For now, however, Labour is caught-up in internal reflection and renegotiation, while going through its convoluted process of finding a successor to the much-traduced Jeremy Corbyn.

The front-runner in this contest so far has been the Blairite Sir Keir Starmer, a smooth-talking lawyer whose “forensic skills” are deemed by the media to be essential for taking on the blustering and often incoherent BoJo.

This seems odd, since the UK’s overwhelmingly right-wing media support BoJo to the hilt, while now somehow wanting Starmer to be the leader of the main party opposing BoJo.

The US’s media espousing Joe Biden as the “appropriate” Democratic candidate to challenge Trump comes to mind as an obvious comparison in this regard.

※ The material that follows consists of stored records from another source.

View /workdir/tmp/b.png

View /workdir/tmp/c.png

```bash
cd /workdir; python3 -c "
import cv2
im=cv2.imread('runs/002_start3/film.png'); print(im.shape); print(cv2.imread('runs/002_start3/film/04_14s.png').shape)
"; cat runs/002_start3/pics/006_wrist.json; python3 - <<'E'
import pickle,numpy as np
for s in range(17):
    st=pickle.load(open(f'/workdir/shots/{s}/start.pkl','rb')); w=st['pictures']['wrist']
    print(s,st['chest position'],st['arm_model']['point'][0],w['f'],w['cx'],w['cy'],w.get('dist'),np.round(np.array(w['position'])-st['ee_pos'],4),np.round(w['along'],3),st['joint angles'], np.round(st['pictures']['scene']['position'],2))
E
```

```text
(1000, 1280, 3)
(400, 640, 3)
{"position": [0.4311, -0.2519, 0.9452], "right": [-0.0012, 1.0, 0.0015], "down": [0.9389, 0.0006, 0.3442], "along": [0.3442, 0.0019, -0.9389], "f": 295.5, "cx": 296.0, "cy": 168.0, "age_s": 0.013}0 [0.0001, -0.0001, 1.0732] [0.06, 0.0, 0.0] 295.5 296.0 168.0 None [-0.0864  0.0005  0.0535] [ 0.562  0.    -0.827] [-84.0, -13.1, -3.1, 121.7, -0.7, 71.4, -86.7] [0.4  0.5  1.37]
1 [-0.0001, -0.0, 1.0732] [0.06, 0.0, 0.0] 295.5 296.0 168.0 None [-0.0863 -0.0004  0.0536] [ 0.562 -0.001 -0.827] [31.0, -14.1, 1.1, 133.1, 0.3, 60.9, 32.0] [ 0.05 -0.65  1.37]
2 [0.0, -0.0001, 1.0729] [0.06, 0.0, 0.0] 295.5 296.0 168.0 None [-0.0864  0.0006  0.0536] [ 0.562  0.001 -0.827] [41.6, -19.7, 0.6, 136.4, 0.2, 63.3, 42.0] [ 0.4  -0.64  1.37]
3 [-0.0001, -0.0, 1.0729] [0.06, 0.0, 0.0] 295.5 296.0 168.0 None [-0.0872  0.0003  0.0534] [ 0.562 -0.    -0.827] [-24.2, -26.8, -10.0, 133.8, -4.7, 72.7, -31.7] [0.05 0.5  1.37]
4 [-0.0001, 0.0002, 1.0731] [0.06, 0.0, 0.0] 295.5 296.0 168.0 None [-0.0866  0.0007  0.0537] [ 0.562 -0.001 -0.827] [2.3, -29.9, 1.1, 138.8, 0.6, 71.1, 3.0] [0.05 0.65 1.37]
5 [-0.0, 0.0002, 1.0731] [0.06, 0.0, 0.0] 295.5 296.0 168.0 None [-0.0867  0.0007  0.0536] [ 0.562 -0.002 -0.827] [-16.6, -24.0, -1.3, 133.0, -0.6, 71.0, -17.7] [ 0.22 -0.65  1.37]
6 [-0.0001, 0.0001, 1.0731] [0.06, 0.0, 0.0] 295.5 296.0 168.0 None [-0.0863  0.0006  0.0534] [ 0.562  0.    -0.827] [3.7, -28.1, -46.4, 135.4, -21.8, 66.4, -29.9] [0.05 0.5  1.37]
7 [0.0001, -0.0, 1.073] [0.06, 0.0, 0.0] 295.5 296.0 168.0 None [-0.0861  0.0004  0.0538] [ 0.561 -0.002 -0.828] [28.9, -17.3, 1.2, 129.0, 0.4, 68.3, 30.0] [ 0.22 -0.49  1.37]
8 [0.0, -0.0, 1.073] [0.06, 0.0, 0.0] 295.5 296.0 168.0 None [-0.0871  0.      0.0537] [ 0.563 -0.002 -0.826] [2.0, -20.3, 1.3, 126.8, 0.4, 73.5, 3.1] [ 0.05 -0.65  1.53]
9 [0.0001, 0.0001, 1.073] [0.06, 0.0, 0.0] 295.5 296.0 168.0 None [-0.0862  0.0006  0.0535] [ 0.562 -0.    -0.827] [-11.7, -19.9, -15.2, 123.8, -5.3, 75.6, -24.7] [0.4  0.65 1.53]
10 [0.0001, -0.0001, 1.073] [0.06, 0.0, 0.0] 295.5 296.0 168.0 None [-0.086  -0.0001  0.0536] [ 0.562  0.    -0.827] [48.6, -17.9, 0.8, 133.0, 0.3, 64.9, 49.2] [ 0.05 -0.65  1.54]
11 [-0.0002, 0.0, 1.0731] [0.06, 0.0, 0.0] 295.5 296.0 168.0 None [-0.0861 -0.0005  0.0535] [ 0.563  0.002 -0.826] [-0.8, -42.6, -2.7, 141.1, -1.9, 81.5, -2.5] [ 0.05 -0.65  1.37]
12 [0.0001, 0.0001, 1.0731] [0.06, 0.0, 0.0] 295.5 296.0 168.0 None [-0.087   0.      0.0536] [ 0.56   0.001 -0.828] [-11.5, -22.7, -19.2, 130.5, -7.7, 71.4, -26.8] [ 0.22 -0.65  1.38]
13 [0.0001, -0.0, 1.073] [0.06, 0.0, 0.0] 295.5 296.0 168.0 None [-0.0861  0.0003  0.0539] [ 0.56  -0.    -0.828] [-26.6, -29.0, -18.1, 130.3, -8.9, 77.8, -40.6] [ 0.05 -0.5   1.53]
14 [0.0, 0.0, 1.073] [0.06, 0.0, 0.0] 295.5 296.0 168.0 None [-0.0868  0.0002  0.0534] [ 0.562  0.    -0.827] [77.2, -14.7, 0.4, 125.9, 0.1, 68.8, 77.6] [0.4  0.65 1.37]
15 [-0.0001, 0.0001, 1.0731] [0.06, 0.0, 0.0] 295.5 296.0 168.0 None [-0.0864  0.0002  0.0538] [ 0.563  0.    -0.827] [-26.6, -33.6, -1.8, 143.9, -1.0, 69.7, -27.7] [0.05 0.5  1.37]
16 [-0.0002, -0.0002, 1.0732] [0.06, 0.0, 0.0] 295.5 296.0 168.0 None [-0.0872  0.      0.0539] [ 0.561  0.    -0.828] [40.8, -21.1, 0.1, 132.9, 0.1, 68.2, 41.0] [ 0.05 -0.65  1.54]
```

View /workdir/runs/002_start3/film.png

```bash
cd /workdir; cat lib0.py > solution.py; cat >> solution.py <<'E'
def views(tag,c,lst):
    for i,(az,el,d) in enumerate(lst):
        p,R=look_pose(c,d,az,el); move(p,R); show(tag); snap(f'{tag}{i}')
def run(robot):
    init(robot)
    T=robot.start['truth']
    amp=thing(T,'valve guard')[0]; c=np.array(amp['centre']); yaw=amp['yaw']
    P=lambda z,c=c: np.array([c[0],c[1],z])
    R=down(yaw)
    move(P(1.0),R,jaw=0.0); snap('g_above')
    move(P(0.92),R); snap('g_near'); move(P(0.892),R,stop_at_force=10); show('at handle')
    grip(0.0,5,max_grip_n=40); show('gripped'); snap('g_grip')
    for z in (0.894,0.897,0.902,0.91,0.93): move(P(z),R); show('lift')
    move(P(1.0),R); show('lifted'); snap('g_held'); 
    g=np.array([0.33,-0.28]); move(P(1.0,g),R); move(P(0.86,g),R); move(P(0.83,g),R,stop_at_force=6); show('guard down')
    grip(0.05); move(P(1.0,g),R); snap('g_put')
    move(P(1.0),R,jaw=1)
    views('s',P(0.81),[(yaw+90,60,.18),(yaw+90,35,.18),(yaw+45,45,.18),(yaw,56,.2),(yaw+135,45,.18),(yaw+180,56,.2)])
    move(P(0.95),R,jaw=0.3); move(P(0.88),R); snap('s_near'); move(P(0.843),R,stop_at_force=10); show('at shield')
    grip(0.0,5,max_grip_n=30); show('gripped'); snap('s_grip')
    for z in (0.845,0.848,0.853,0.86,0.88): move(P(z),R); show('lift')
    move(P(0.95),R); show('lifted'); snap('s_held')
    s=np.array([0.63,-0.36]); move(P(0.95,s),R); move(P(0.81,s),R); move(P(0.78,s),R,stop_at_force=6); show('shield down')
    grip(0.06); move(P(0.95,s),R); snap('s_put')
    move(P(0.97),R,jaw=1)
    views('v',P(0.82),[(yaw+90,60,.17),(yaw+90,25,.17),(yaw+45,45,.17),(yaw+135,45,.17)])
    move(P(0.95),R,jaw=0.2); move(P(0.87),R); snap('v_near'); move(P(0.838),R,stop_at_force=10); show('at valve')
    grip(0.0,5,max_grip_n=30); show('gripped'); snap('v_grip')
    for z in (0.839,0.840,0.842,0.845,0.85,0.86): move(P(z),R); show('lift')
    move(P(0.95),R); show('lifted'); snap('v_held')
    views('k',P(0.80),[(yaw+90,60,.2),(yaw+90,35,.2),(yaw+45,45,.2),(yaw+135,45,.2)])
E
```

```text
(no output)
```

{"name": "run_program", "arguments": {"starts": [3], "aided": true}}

Starmer, while immensely more intelligent, capable and personable, is the UK’s functional equivalent of Joe Biden. The senile Biden comes across as a complete phony, while the same cannot be said of Starmer.

Commendable though many lawyers are, the last lawyer to lead the Labour party was the war criminal and bona fide neoliberal Tony Blair.

Electing Starmer as Labour leader will of course be an absolute coincidence when any comparison with regard to Blair comes to mind.

At the same time, it is clear that Labour’s Blairites, who were unrelenting in their efforts to undermine Corbyn and his supporters, are looking for revenge for what they regard as a Corbynite usurpation, and may have found their man in Starmer.

The possible choice of Starmer is mainly about the calculation of potential success in parliamentary elections, and not about the formation of an imagined community unconstrained by the edicts of neoliberalism and globalization.

The formation of this community was the heart of the Corbynite project.